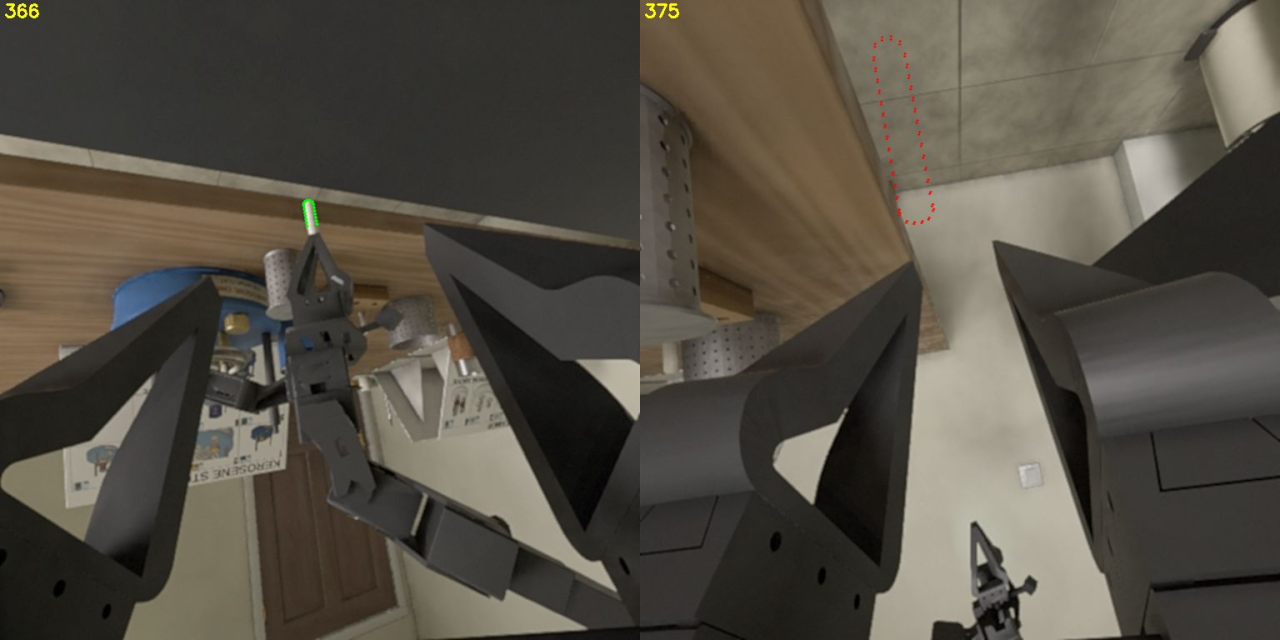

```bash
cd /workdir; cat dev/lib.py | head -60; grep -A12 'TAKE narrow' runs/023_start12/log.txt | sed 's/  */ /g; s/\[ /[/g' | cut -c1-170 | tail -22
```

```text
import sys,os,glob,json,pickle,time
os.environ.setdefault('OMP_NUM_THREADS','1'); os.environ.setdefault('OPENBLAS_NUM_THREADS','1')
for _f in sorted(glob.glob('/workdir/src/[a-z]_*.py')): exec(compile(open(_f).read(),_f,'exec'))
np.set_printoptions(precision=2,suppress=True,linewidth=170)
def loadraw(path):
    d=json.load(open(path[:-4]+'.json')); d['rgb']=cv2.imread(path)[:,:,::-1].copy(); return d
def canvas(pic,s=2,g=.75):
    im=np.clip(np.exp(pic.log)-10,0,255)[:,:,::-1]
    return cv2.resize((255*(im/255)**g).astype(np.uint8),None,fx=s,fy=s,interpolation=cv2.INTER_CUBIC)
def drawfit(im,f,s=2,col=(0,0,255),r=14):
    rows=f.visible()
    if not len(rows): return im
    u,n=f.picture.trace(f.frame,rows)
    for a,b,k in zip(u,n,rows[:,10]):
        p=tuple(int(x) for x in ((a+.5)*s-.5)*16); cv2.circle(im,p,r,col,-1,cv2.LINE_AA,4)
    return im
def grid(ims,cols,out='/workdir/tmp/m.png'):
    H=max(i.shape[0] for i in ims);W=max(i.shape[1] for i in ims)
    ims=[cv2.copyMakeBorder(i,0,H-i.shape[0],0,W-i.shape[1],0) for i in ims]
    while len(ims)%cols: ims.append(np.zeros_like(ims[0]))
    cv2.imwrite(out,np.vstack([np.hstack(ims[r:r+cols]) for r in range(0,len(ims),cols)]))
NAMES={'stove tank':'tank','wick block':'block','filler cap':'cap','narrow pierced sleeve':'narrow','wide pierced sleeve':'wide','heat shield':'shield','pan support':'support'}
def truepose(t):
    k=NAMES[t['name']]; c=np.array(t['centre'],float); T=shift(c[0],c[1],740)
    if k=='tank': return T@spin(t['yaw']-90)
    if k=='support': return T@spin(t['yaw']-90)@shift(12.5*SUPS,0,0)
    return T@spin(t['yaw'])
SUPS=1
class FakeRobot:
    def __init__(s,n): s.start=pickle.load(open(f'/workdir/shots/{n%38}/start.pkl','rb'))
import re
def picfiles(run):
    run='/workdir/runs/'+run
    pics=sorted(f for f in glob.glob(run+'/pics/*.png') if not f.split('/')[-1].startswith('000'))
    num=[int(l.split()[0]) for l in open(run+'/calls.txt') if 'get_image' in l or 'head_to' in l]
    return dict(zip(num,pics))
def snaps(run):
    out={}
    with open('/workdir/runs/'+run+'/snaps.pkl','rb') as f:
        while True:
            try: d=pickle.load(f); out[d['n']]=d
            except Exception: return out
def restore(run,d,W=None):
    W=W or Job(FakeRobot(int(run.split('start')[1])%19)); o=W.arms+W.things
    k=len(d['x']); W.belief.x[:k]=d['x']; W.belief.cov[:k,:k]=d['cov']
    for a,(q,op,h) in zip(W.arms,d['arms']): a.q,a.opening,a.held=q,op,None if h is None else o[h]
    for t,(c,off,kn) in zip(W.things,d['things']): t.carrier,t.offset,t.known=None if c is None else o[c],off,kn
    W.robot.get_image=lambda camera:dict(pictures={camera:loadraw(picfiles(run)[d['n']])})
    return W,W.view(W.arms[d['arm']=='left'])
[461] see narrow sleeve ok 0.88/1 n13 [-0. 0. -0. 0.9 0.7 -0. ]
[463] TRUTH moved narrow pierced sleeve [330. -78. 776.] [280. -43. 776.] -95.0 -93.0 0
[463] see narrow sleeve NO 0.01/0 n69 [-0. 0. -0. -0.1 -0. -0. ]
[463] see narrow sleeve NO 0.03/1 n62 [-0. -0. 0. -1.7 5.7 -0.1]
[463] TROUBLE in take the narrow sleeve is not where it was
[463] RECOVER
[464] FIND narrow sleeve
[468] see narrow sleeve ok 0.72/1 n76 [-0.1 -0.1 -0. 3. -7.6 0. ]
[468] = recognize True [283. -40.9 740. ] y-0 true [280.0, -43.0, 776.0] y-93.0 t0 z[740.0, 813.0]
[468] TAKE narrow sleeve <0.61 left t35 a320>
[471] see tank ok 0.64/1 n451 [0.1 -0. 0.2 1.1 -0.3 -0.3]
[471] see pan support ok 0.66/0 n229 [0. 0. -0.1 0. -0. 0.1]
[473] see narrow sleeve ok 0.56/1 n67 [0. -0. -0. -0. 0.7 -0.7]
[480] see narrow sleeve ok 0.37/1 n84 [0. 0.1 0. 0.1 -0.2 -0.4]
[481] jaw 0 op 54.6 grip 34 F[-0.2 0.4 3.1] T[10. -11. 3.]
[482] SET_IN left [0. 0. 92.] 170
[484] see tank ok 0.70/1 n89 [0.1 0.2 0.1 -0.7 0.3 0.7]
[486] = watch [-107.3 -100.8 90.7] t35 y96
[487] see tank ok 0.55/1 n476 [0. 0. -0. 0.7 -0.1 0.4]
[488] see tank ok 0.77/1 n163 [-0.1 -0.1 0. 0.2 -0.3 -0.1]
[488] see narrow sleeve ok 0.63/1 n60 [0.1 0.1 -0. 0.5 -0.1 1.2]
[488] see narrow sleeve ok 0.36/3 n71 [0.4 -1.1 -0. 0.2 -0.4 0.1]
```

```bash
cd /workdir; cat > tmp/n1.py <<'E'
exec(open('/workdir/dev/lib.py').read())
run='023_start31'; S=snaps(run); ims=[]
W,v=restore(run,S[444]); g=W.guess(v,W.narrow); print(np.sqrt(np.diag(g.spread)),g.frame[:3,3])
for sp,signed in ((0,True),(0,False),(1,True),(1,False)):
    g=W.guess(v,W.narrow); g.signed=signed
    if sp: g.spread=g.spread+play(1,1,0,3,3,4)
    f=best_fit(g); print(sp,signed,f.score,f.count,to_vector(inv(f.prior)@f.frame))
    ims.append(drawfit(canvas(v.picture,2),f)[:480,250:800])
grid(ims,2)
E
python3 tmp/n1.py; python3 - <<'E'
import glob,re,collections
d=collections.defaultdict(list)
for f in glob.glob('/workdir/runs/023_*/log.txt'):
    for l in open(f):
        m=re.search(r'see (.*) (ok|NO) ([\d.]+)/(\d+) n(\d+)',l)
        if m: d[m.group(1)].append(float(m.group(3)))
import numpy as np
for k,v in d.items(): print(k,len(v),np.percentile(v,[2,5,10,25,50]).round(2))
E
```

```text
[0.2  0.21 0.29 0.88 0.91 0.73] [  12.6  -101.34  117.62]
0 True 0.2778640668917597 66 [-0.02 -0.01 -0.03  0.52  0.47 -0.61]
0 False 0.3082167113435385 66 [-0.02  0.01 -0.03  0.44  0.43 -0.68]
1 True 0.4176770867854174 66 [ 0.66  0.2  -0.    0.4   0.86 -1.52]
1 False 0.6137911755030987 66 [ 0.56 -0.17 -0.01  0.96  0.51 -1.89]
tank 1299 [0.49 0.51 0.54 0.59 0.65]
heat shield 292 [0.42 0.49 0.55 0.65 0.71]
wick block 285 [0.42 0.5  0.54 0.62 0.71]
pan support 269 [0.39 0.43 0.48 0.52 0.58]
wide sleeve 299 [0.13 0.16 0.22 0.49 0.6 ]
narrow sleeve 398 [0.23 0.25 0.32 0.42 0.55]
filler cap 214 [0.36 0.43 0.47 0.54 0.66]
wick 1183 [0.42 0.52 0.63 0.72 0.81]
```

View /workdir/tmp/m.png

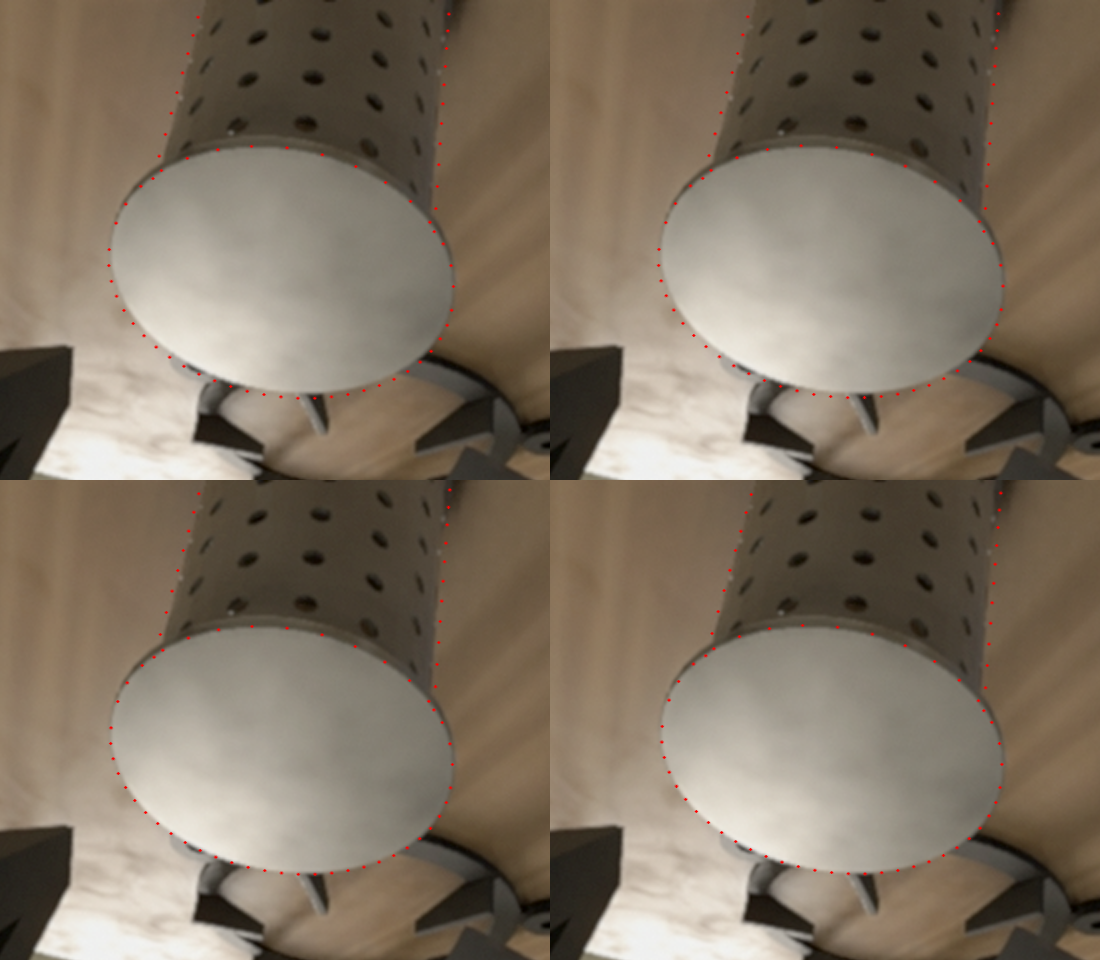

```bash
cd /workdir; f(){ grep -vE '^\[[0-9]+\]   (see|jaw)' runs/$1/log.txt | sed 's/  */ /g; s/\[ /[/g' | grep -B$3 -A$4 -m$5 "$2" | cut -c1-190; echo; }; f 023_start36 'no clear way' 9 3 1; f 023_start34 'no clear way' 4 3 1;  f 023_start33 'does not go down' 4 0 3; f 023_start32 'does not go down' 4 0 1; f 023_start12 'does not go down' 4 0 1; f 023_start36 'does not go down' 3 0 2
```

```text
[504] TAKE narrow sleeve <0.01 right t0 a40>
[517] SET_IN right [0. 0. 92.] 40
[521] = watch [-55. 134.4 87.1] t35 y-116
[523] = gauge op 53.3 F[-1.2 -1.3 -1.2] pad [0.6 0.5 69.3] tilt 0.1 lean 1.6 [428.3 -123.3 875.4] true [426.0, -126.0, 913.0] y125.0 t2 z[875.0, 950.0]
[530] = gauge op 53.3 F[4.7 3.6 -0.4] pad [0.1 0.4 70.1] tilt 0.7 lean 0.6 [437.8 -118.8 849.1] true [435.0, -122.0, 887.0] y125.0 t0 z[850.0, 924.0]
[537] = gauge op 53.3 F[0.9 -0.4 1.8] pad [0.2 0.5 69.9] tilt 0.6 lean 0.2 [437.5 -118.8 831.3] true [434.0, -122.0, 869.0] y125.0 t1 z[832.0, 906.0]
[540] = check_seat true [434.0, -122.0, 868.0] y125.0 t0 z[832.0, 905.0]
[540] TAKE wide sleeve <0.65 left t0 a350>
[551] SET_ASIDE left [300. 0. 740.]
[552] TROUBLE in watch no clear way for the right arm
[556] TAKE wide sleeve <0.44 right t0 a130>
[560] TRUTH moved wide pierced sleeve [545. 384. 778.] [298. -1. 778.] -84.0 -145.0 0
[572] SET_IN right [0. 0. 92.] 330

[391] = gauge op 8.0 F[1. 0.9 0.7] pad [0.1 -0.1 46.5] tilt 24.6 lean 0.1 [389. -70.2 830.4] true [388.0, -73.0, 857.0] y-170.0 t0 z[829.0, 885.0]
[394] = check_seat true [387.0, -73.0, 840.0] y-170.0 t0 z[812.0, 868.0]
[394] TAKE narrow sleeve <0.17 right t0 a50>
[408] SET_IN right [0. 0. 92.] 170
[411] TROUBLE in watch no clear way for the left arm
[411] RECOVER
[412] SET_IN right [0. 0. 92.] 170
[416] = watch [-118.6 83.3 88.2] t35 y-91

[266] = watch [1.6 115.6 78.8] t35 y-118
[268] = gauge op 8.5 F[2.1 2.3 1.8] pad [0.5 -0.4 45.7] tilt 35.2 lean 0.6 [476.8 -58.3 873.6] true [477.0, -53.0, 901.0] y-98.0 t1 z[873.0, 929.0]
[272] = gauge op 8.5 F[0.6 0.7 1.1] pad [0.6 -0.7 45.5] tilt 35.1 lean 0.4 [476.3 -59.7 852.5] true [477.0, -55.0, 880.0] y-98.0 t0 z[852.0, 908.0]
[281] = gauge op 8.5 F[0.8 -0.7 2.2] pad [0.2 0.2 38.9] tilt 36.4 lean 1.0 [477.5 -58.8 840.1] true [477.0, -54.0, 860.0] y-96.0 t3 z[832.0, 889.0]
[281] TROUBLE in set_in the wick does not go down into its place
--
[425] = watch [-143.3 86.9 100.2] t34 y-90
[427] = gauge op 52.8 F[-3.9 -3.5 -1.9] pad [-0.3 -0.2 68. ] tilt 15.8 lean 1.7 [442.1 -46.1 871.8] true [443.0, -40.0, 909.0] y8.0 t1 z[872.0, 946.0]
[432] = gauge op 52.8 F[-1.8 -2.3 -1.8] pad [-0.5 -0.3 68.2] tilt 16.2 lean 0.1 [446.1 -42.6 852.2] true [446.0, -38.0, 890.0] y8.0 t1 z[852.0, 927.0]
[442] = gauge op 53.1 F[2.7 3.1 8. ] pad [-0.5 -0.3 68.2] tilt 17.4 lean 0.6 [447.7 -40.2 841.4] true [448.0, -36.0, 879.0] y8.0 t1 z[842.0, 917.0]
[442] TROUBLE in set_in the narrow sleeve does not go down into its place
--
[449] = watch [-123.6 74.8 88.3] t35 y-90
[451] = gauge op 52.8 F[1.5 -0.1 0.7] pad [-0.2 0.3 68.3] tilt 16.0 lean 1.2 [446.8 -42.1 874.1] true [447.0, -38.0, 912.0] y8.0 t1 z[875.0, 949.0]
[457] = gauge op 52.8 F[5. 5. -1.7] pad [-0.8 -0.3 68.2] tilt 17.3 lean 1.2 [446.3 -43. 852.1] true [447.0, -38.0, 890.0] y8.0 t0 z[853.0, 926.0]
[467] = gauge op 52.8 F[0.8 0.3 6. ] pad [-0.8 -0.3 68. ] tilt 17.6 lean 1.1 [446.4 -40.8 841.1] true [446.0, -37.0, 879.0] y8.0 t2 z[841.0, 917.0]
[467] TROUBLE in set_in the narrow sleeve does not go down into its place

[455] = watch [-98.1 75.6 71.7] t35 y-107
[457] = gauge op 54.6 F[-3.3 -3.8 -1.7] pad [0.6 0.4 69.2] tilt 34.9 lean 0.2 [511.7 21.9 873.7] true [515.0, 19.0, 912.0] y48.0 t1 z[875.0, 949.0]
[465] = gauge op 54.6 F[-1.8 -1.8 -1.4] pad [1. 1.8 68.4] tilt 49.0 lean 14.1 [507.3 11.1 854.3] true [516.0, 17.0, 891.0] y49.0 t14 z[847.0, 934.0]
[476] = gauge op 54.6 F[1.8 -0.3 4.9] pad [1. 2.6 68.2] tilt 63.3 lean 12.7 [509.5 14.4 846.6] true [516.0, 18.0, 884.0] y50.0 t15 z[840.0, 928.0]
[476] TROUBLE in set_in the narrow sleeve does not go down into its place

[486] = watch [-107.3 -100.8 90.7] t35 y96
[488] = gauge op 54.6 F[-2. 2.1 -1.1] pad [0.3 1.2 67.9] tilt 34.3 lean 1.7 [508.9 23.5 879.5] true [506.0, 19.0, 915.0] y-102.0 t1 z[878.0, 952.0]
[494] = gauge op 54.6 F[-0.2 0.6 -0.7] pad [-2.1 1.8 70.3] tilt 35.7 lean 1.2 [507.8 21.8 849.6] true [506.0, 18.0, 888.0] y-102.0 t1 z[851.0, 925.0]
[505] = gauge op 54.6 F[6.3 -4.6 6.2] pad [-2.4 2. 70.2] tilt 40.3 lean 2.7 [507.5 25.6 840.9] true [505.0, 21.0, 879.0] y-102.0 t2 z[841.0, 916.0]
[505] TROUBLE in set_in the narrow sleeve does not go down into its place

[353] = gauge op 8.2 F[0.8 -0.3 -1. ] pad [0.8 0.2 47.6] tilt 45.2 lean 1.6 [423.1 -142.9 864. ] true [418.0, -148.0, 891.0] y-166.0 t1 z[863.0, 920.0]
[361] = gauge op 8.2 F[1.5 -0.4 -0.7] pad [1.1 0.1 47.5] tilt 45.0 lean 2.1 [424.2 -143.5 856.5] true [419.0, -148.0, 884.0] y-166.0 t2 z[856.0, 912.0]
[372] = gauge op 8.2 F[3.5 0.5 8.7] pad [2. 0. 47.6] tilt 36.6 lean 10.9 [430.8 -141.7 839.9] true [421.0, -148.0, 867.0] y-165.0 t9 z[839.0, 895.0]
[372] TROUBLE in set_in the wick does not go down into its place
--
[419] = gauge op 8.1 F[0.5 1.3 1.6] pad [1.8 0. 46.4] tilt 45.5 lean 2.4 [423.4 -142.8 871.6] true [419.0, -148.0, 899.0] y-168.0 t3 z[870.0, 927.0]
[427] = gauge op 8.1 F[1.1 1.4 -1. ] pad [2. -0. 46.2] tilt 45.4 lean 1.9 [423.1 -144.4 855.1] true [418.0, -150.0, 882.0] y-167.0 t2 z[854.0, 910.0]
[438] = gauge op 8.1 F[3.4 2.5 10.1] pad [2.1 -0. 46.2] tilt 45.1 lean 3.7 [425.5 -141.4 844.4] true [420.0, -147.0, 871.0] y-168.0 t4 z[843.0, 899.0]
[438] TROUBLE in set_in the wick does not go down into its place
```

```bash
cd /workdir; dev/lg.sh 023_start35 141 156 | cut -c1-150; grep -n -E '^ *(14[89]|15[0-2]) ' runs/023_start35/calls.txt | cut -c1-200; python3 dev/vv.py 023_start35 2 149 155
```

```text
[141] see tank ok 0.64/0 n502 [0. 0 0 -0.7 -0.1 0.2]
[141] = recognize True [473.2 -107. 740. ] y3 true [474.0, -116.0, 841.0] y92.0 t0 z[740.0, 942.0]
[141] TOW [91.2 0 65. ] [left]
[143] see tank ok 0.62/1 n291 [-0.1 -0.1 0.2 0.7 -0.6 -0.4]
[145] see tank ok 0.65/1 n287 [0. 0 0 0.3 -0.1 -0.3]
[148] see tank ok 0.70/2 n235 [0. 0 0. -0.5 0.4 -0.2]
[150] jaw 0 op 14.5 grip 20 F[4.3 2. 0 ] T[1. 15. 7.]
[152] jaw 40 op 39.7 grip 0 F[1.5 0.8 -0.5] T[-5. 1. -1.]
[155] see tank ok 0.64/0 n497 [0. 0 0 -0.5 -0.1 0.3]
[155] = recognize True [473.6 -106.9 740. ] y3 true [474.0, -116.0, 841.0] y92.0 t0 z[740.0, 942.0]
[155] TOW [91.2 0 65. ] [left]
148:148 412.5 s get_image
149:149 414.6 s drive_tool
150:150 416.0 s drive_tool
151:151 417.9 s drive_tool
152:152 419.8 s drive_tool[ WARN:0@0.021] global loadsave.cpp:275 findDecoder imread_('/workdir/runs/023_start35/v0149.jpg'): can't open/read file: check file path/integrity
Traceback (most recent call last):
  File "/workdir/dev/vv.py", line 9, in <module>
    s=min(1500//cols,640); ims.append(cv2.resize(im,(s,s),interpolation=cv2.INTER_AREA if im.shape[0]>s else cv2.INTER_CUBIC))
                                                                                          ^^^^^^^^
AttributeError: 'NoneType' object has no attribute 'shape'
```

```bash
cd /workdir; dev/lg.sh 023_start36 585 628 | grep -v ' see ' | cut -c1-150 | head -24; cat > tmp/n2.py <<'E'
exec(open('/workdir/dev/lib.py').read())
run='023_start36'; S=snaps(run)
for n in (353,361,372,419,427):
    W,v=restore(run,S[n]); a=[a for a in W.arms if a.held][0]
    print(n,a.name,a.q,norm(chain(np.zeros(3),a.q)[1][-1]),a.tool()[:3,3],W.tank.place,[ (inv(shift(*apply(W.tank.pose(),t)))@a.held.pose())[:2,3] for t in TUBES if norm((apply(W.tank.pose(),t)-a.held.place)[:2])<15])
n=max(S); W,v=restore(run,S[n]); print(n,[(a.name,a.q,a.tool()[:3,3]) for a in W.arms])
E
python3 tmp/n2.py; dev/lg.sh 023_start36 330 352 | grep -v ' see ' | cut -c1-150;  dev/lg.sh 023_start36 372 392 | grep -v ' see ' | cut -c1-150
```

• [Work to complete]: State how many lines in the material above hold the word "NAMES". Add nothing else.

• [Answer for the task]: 2